4.25.2006

Wisdom from elders: Schlesinger and Brzezinski speak out

With a thousand days left in Bush's presidency, two former presidential advisors are speaking out against the Bush Doctrine of preemptive war. JFK's advisor Arthur Schlesinger, Jr., hopes that a third Bush war won't arise:
Observers describe Bush as "messianic" in his conviction that he is fulfilling the divine purpose. But, as Lincoln observed in his second inaugural address, "The Almighty has His own purposes."

There stretch ahead for Bush a thousand days of his own. He might use them to start the third Bush war: the Afghan war (justified), the Iraq war (based on fantasy, deception and self-deception), the Iran war (also fantasy, deception and self-deception). There is no more dangerous thing for a democracy than a foreign policy based on presidential preventive war.

Maybe President Bush, who seems a humane man, might be moved by daily sorrows of death and destruction to forgo solo preventive war and return to cooperation with other countries in the interest of collective security. Abraham Lincoln would rejoice.
And another presidential advisor, Carter's national security expert, Zbigniew Brzezinski, weighs in on the perils of preemptive war with Iran, predicting that "an attack on Iran would be an act of political folly, setting in motion a progressive upheaval in world affairs. With America increasingly the object of widespread hostility, the era of American preponderance could come to a premature end." Four reasons not to attack Iran:
1. In the absence of an imminent threat (with the Iranians at least several years away from having a nuclear arsenal), the attack would be a unilateral act of war.

If undertaken without formal Congressional declaration, it would be unconstitutional and merit the impeachment of the president. Similarly, if undertaken without the sanction of the UN Security Council either alone by the United States or in complicity with Israel, it would stamp the perpetrator(s) as an international outlaw(s).
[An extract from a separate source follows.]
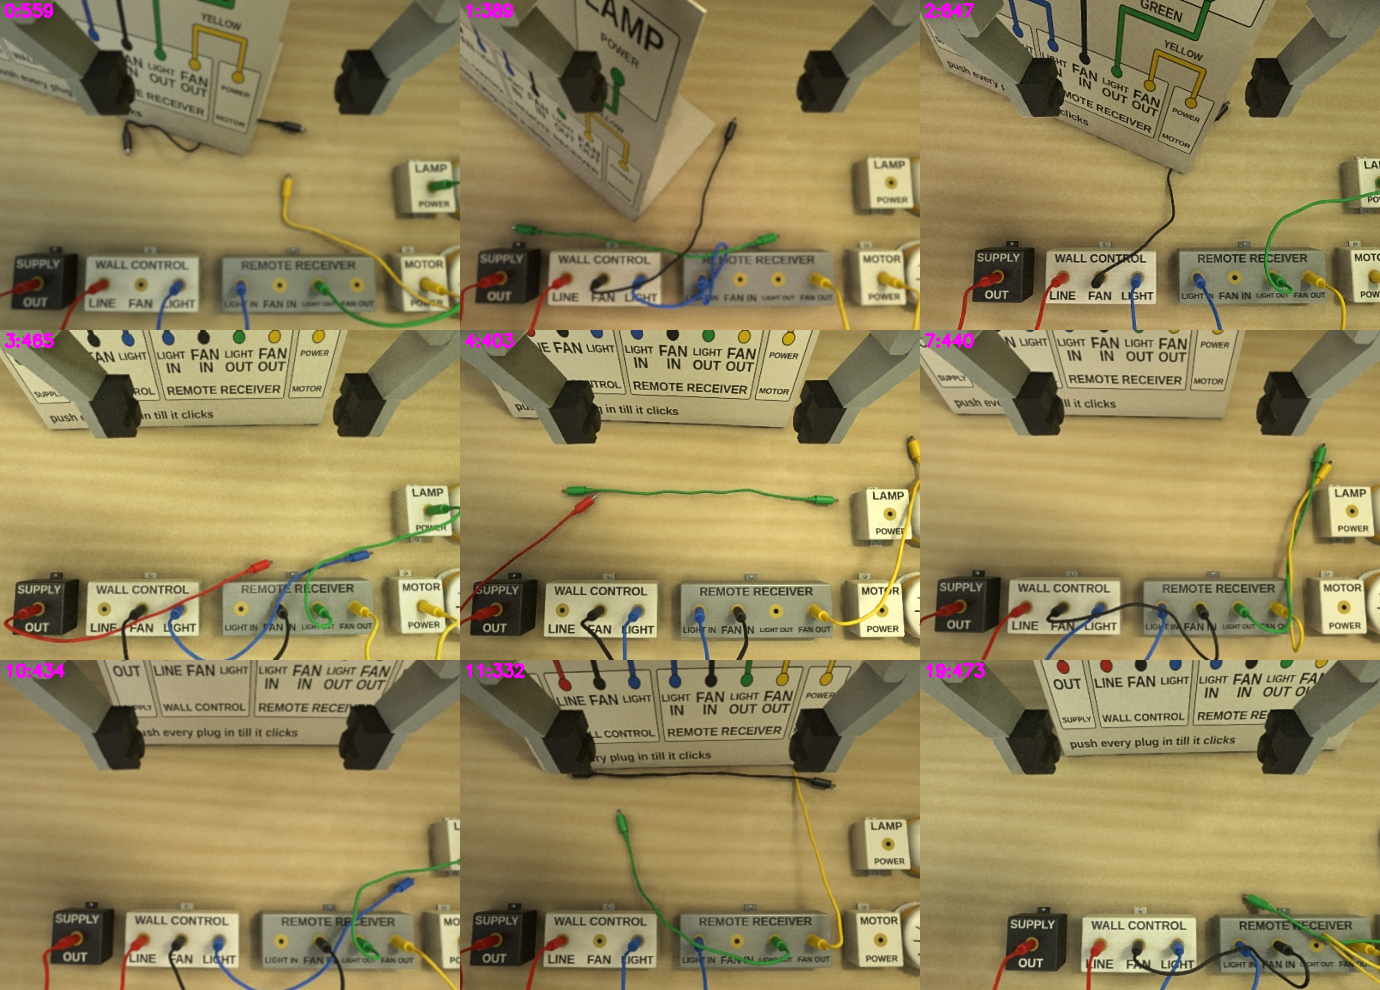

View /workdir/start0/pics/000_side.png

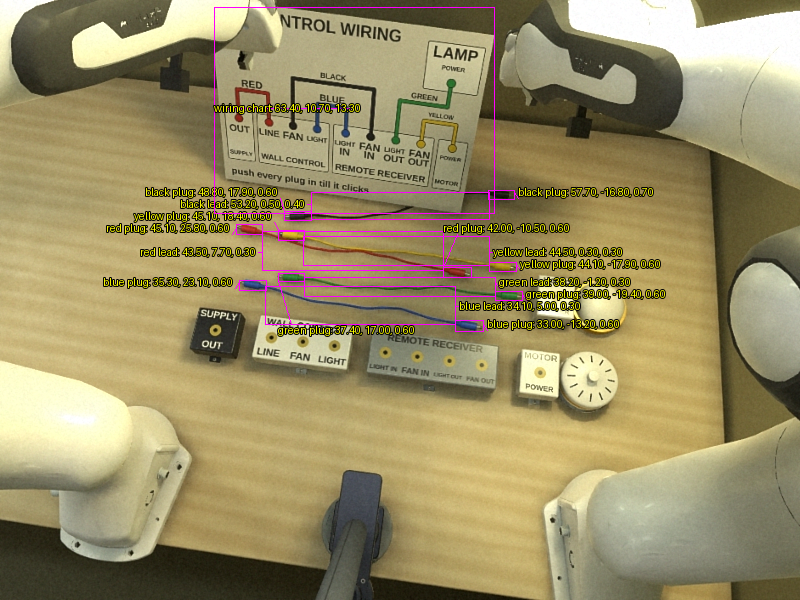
2. Likely Iranian reactions would significantly compound ongoing U.S. difficulties in Iraq and in Afghanistan, perhaps precipitate new violence by Hezbollah in Lebanon, and in all probability cause the United States to become bogged down in regional violence for a decade or more to come. Iran is a country of some 70 million people and a conflict with it would make the misadventure in Iraq look trivial.

3. Oil prices would climb steeply, especially if the Iranians cut their production and seek to disrupt the flow of oil from the nearby Saudi oil fields. The world economy would be severely impacted, with America blamed for it. Note that oil prices have already shot above $70 per barrel, in part because of fears of a U.S./Iran clash.

4. America would become an even more likely target of terrorism, with much of the world concluding that America's support for Israel is itself a major cause of the rise in terrorism. America would become more isolated and thus more vulnerable while prospects for an eventual regional accommodation between Israel and its neighbors would be ever more remote.
The Eighth General: Retired Marine Lt. Gen. Paul van Riper is the eighth retired general to call for the retirement of Defense Secretary Donald Rumsfeld [video here]. A registered Republican whose son is fighting in Iraq, van Riper says, "We have to stay, we have to finish it. Let's do it right... If I was the president, I would've relieved [Rumsfeld] three years ago."